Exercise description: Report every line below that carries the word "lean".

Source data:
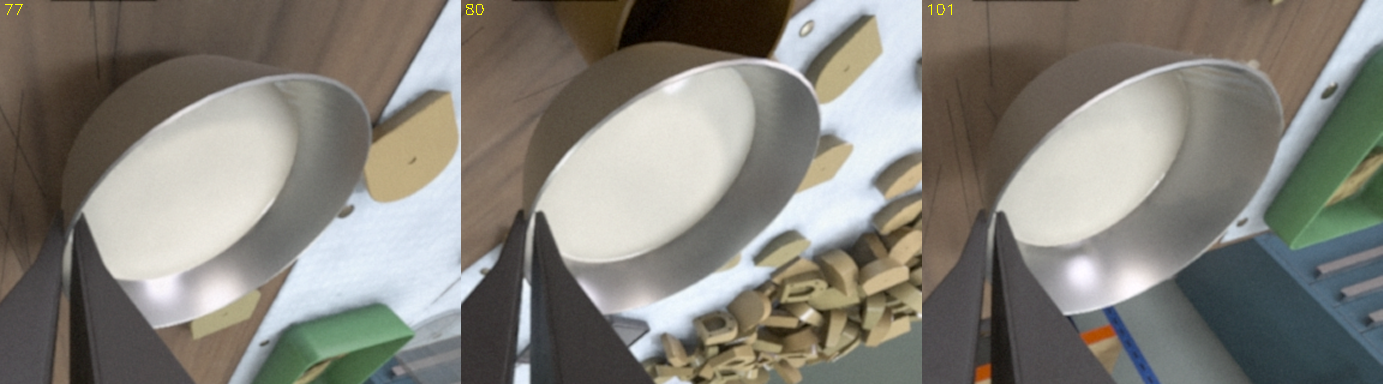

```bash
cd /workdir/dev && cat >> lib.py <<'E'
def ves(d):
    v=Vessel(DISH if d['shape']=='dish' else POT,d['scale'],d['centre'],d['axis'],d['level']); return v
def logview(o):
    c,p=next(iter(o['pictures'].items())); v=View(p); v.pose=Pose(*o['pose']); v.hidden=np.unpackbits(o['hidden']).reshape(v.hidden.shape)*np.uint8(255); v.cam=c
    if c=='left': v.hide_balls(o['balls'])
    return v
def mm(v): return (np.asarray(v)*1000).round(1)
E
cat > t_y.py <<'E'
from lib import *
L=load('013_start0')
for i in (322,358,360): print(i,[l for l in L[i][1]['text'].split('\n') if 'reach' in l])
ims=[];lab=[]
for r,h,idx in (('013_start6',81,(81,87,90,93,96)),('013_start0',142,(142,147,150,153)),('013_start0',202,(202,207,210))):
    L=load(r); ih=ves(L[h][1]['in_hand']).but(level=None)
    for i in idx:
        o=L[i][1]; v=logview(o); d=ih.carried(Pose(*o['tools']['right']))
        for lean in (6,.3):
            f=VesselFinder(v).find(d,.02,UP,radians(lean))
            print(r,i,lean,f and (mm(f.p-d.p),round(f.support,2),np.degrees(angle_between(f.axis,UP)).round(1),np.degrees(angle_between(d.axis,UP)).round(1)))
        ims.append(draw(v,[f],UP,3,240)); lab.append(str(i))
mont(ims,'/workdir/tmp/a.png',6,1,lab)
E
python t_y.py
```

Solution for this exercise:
        for lean in (6,.3):
            f=VesselFinder(v).find(d,.02,UP,radians(lean))
            print(r,i,lean,f and (mm(f.p-d.p),round(f.support,2),np.degrees(angle_between(f.axis,UP)).round(1),np.degrees(angle_between(d.axis,UP)).round(1)))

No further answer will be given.